Ku-Lin

‘The ancients circulate verbal teachings of buddhas and Zen masters for the edification of later learners, with the subtlety to pull out nails, remove stakes, dissolve stickiness, and remove bonds. When it came taking care of details over and over, making unconventional changes for effectiveness, they were like rolling round boulders down mountains ten miles high. Perpetuating such examples among those of later ages was for no other reason than to remove mental clinging, contentiousness, intellectual opinion, and theoretical understanding, to place people in the empty and clear, clean and naked, bare and untrammeled state of great liberation.

Now it is otherwise. There tend to be those who are blocked by worldly knowledge and intellectual sharpness, divided into those who argue forcefully and those who overcome themselves; and there are ascetics who fall into quietism or ambitious activism. When you observe their behavior, they all claim to have the claws and fangs of time immemorial, but when it comes to situational adaptation in contact with conditions at large, they are invariably living in ghost caves in mountains of darkness.

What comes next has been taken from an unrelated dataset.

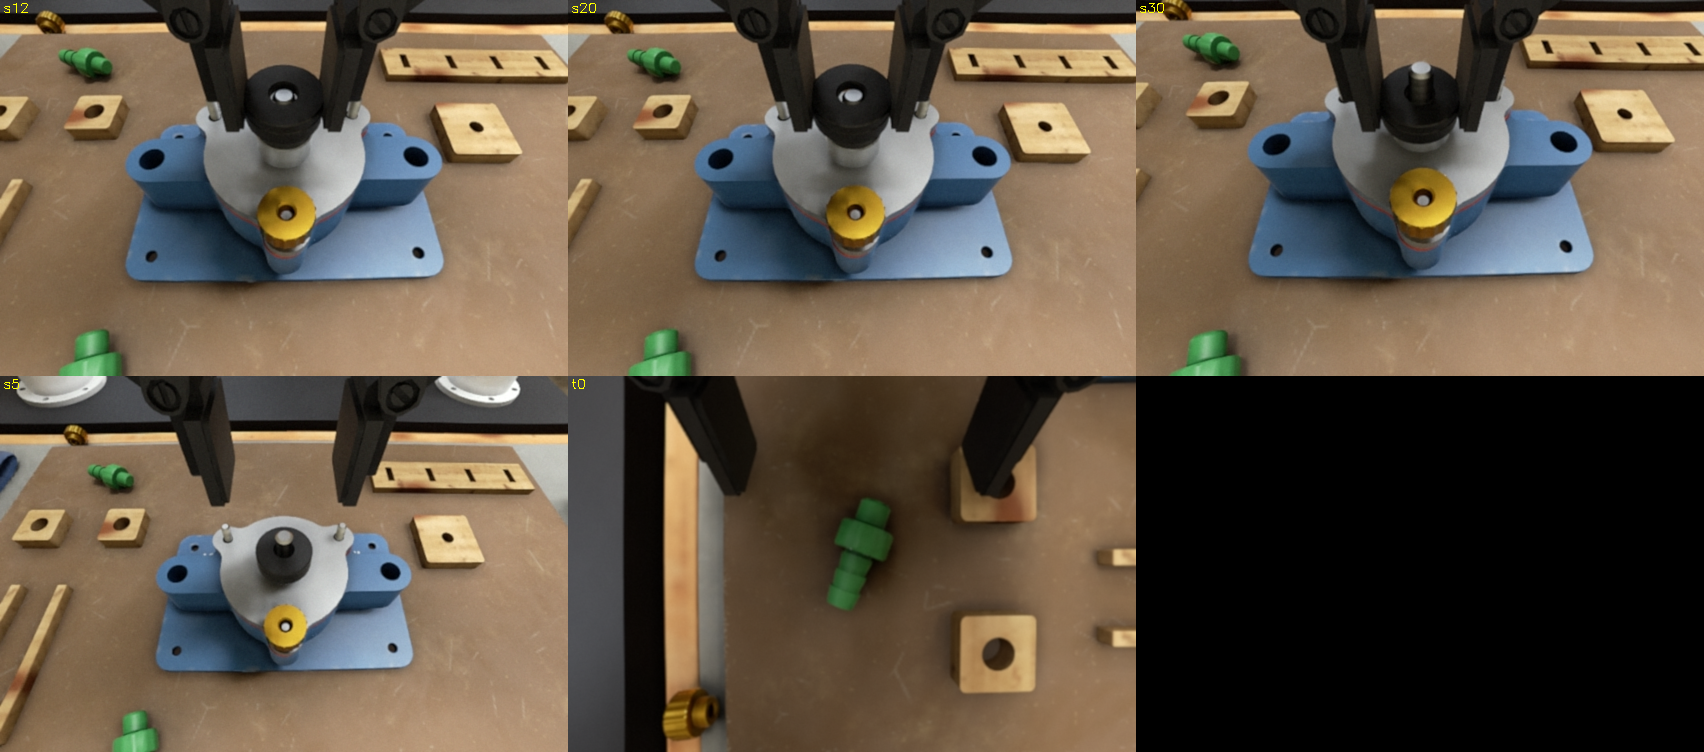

This matter is certainly not to be rushed. It is essential that the individual be clear and precise in getting the gist, and after that not leak at all twenty-four hours a day. Only then is it appropriate to go to another for certain discernment, lest one still be blown by the wind of intellectual understanding. If one is unwilling to give up what one has treasured, it will become a serious problem in the future.

Even more problematic is when one wants to clarify this matter without a genuine basis and without the necessary attainments. How is that different from worms dancing in hopes of soaring into the misty clouds and undergoing a miraculous transformation? Can they do it?’ (quoted in Classics of Buddhism and Zen)

Can they do it? Can you do it? How is it that fifteen hundred years on, these words have lost none of their tang?